Improbably, the critics went wild. Even in 1993, it was clear that Jackson’s move was a very big deal. American culture was rarely willing to see Black women as fully sexualized and fully human at the same time — but Jackson had managed to pull off the balancing act without letting anyone rob her of her dignity in the process.
“Janet.’s Janet is a more complete sexual being than most of pop’s black women are allowed or allow themselves to be,” Rolling Stone acknowledged in its review. “A significant, even revolutionary transition in the sexual history and popular iconography of black women — who have historically needed to do nothing to be considered overtly sexual — is struck as the what-have-you-done-for-me-lately? girl declares herself the what-I’ll-do-to-you-baby! woman. The princess of America’s black royal family has announced herself sexually mature and surrendered none of her crown’s luster in the process. Black women and their friends, lovers and children have a victory in Janet.”

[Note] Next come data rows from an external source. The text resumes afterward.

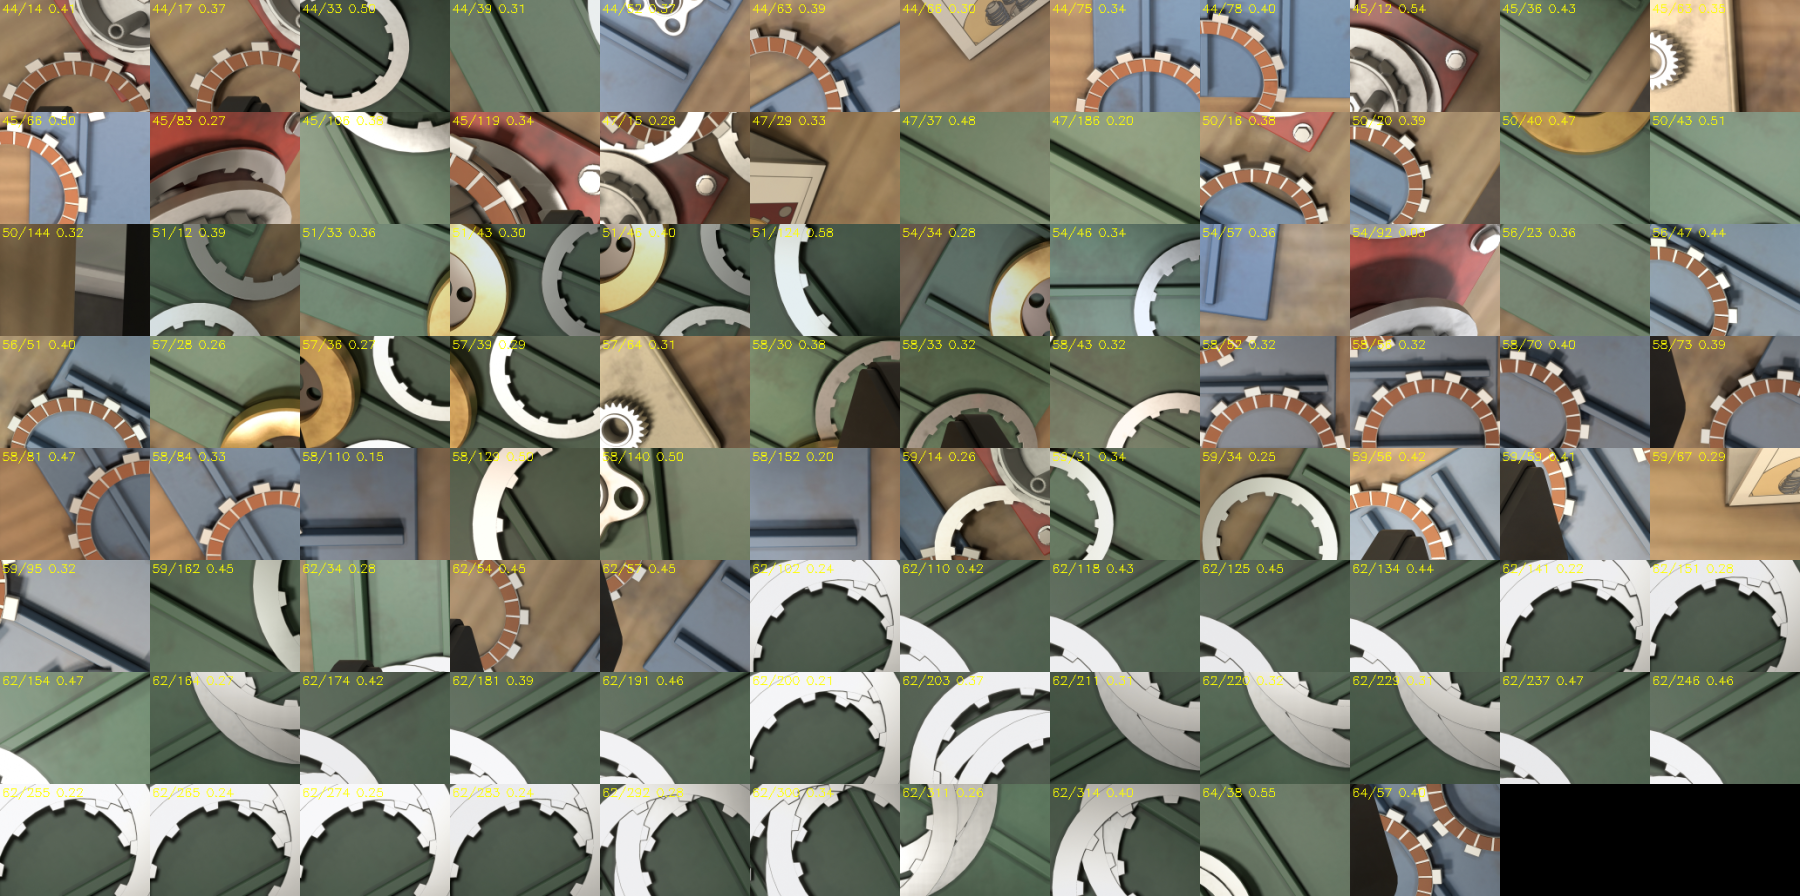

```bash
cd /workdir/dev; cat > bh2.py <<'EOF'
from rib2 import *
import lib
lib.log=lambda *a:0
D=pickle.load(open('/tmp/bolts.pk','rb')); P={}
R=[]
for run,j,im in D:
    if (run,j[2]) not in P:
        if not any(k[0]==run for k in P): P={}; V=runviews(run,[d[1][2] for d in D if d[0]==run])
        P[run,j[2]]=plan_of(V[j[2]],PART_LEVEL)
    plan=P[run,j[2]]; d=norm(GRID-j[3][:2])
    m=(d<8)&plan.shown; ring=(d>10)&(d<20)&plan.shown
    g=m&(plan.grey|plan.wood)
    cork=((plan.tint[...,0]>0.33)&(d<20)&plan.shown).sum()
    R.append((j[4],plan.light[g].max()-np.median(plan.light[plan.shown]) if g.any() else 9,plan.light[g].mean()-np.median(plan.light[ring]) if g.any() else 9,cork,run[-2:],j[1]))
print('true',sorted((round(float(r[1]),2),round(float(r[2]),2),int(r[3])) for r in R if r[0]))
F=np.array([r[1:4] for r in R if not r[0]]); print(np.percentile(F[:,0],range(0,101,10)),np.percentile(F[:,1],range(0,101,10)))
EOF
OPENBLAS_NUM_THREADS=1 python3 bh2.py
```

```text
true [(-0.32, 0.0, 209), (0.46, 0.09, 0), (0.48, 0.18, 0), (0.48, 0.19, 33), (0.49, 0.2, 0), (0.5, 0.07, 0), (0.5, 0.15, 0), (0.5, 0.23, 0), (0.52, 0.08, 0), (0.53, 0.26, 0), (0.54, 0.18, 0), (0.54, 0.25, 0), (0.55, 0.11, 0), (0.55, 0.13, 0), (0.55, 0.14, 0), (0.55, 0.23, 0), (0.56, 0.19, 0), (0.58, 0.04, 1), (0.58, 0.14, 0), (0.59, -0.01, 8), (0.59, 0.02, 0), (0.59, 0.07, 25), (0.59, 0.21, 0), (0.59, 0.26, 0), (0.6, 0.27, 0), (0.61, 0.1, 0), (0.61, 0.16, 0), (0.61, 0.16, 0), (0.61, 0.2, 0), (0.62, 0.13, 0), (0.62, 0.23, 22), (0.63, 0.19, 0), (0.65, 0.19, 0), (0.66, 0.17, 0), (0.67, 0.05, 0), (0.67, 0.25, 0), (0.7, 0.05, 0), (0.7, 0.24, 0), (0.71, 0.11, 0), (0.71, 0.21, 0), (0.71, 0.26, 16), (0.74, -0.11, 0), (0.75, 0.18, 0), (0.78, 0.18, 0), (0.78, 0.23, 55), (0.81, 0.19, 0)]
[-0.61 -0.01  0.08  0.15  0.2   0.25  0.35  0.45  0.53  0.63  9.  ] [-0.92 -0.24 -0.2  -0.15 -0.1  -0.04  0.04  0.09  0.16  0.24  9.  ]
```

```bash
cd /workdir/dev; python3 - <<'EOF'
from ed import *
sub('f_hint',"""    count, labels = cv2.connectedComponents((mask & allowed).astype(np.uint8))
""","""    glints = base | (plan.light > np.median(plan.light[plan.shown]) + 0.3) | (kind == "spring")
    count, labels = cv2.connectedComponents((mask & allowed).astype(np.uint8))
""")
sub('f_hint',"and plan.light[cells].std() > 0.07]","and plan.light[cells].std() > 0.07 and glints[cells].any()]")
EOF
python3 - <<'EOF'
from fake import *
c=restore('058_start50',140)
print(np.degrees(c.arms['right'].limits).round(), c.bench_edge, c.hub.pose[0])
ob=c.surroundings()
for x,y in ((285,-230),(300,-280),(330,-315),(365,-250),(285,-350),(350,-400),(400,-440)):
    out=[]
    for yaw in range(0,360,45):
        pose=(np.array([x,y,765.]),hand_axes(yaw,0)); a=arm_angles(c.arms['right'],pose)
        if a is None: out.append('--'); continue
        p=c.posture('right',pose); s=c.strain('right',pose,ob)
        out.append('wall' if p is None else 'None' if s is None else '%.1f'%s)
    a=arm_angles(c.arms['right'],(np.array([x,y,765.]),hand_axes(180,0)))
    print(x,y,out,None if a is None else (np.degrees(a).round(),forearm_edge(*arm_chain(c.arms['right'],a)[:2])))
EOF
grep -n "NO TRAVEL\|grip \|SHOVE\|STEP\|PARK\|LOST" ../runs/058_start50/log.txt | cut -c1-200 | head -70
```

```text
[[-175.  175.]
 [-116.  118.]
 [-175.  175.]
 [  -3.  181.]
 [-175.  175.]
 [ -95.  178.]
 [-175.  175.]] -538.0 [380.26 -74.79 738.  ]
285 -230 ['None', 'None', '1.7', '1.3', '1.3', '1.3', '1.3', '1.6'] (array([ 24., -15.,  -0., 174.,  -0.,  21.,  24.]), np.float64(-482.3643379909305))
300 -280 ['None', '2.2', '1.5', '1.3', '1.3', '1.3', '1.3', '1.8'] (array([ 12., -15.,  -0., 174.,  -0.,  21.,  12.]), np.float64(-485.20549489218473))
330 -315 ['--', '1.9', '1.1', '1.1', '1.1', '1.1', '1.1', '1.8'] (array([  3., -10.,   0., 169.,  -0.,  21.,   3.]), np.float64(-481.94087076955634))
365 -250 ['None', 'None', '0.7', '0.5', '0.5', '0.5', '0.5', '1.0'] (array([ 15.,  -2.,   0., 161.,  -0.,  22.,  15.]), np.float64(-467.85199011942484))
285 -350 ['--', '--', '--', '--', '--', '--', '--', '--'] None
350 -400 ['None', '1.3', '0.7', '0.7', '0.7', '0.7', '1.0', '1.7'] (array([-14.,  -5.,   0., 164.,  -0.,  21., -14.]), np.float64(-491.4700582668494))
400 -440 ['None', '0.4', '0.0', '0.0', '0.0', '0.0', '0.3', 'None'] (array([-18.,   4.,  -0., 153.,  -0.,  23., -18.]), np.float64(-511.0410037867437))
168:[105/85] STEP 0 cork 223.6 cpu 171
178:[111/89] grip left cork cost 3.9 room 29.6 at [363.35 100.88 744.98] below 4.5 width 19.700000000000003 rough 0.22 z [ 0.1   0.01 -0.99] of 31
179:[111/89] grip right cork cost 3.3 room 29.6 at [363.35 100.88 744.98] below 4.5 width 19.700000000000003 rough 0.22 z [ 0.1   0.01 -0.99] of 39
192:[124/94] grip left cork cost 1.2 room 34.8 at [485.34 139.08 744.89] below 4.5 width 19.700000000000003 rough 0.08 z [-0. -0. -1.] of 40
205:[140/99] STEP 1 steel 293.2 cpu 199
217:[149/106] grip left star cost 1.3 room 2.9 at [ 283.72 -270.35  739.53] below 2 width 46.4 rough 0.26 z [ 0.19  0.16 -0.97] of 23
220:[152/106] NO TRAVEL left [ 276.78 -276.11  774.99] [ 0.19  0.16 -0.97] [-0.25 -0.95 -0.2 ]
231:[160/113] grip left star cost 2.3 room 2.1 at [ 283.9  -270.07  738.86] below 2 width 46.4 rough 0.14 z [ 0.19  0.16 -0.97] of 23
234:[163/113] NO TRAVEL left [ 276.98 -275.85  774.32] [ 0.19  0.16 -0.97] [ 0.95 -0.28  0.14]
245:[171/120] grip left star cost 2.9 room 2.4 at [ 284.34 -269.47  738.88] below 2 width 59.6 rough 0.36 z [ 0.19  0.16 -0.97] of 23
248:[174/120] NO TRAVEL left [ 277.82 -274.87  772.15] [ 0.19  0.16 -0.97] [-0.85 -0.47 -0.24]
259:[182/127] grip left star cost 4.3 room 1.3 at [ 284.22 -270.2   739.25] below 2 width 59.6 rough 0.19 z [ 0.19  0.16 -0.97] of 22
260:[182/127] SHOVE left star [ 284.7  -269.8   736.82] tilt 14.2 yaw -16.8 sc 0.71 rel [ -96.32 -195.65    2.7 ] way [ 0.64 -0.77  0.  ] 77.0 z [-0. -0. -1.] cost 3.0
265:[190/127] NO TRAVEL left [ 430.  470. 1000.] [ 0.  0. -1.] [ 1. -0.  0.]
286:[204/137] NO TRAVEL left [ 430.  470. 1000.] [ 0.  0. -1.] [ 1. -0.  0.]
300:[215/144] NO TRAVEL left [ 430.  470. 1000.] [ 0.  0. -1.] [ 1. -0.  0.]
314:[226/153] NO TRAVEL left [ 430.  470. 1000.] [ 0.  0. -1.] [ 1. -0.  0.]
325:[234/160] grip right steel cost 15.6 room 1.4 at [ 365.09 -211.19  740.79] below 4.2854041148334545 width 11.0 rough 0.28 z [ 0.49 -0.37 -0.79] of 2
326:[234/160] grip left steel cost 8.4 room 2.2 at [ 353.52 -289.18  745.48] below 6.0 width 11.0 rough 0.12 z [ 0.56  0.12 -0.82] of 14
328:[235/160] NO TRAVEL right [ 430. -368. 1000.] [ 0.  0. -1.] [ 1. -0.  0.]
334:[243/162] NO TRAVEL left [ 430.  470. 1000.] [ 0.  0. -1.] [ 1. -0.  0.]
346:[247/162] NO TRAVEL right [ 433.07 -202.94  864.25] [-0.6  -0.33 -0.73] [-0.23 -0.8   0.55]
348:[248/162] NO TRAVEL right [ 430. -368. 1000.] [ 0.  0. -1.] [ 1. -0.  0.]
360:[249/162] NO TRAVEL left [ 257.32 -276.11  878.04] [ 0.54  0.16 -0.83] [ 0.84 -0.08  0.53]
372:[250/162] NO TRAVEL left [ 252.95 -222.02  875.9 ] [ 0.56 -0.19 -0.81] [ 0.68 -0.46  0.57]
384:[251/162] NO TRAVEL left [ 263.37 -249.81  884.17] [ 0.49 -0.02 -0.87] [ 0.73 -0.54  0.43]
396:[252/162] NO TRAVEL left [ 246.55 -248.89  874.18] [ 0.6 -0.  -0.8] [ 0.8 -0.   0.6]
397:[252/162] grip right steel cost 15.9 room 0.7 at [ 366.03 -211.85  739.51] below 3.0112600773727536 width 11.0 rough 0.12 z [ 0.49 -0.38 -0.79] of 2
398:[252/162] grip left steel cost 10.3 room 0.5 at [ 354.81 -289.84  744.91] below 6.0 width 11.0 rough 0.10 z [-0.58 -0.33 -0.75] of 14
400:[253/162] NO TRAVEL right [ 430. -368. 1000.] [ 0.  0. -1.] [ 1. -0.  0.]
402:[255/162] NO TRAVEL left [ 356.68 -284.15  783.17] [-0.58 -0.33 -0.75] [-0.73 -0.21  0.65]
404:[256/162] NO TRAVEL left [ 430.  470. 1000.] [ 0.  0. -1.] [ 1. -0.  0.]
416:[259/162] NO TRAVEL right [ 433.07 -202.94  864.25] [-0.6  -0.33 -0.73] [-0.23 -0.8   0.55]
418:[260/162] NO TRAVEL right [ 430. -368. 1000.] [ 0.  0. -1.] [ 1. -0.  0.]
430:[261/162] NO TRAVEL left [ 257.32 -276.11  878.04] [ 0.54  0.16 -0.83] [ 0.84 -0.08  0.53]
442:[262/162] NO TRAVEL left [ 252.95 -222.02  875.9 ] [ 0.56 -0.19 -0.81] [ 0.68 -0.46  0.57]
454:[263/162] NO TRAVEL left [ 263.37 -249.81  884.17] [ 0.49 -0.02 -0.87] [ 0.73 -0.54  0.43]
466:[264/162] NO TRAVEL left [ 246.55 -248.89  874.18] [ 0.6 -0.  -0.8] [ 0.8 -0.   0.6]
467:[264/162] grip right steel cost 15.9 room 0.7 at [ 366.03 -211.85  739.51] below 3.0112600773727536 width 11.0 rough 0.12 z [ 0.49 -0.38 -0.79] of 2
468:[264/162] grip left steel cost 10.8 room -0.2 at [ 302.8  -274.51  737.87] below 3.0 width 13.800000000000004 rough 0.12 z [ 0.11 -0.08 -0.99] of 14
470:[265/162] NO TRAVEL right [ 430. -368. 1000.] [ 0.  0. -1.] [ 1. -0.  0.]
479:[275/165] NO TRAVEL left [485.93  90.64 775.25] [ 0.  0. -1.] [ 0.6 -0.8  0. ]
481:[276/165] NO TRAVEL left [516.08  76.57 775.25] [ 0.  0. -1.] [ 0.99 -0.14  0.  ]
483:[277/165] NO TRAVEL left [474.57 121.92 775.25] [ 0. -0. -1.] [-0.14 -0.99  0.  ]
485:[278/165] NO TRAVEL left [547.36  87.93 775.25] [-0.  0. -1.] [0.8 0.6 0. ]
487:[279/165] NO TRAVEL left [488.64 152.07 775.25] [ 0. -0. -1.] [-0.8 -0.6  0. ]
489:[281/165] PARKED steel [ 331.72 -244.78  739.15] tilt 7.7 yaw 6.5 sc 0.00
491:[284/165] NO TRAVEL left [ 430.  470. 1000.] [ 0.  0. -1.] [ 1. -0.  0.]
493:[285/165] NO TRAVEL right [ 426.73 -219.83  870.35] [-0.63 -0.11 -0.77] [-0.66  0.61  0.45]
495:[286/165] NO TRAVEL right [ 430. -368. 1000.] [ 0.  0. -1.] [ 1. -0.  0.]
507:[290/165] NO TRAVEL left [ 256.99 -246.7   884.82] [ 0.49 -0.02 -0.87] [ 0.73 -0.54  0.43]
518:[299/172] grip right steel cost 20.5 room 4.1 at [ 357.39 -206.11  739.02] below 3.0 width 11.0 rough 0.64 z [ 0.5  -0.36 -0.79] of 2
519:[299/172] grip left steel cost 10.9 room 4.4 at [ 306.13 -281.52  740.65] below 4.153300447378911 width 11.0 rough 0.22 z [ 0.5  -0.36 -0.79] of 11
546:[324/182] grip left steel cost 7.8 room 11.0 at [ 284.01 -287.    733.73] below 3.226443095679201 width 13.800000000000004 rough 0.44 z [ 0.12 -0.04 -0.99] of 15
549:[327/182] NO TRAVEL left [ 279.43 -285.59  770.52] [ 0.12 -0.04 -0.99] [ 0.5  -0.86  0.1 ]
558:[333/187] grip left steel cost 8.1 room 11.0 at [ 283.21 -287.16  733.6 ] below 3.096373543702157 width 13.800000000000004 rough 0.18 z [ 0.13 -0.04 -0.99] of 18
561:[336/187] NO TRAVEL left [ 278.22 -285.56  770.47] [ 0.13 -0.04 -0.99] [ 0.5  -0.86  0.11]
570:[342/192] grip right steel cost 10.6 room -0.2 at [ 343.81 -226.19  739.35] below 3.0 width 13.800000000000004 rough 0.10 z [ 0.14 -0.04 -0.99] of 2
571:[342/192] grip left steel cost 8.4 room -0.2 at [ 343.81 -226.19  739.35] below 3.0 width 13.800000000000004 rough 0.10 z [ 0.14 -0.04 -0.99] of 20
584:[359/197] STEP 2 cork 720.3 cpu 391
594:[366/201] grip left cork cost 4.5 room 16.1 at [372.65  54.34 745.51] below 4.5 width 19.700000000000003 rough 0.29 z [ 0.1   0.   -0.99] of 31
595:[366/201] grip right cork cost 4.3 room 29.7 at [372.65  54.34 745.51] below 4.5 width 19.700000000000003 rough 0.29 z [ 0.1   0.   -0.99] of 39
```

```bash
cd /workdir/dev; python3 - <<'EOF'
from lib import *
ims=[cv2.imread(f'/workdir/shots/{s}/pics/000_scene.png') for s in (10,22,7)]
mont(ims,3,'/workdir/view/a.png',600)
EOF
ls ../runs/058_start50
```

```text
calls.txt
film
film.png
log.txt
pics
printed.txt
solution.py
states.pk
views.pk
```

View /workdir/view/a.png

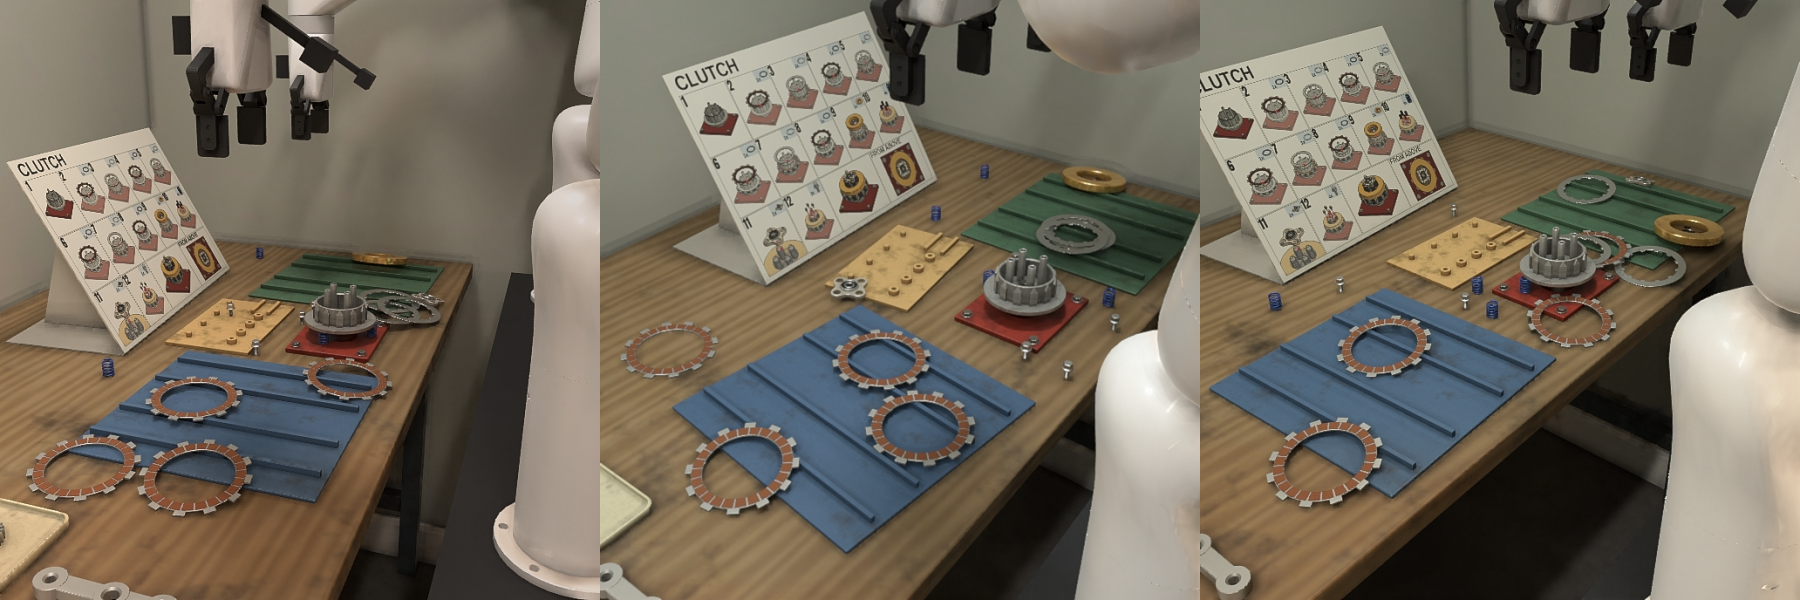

Jackson’s transition from sweet teenybopper to sexual woman was a game changer. It established the template that generations of pop stars would follow in the decades to come: not just Beyoncé and Rihanna, but also white singers like Britney Spears and Miley Cyrus. They know what to do as they set themselves up to perform maturity because they saw Janet Jackson successfully pull it off first.
And part of what made Jackson’s unapologetic sexuality in her albums and on the dance floor so palatable to critics was that she was so shy whenever she wasn’t performing.
In the Rolling Stone cover story, journalist David Ritz describes watching Jackson shoot the music video for her new single “If,” which features some mock cunnilingus. “I’m stimulated,” Ritz admits — but he finds to his apparent dismay that he is unable to say as much to Jackson’s face.
“As silly as it sounds, I sense myself protecting her from the brashness of my own balls-out approach,” Ritz muses. “What is it? Wholesomeness — that’s what it is. Femininity. Up close, in the flesh, she’s being so damn sincere, I question my own sincerity; Janet Jackson gives off a good-girl vibe that only a cad would challenge. Despite this new album and its preoccupation with carnal knowledge, despite this battery of sizzling videos, Janet silently demands decorum on the part of an interviewer.”
Embedded in this passage is the general idea that by dancing in an overtly sexual manner, Jackson has put sex on the conversational table. But what Ritz calls Jackson’s “good-girl vibe” has prevented that transition from actually taking place. Her endearing diligence — that underdog A-student good girl reserve the New York Times spotted in Jackson in 1990 — seems to be somehow protecting her from any prurience.
It was this contradiction, Ritz would conclude, this “tension between the erotic and the innocent” that was “the essence of Janet Jackson.”
Perhaps no one without the status of a Jackson, part of R&B’s royal family, could have walked such a fine line. Regardless, Janet Jackson did it. She managed to unapologetically perform a Black female sexuality that was joyous and unashamed, and the critics didn’t even try to condemn her for it.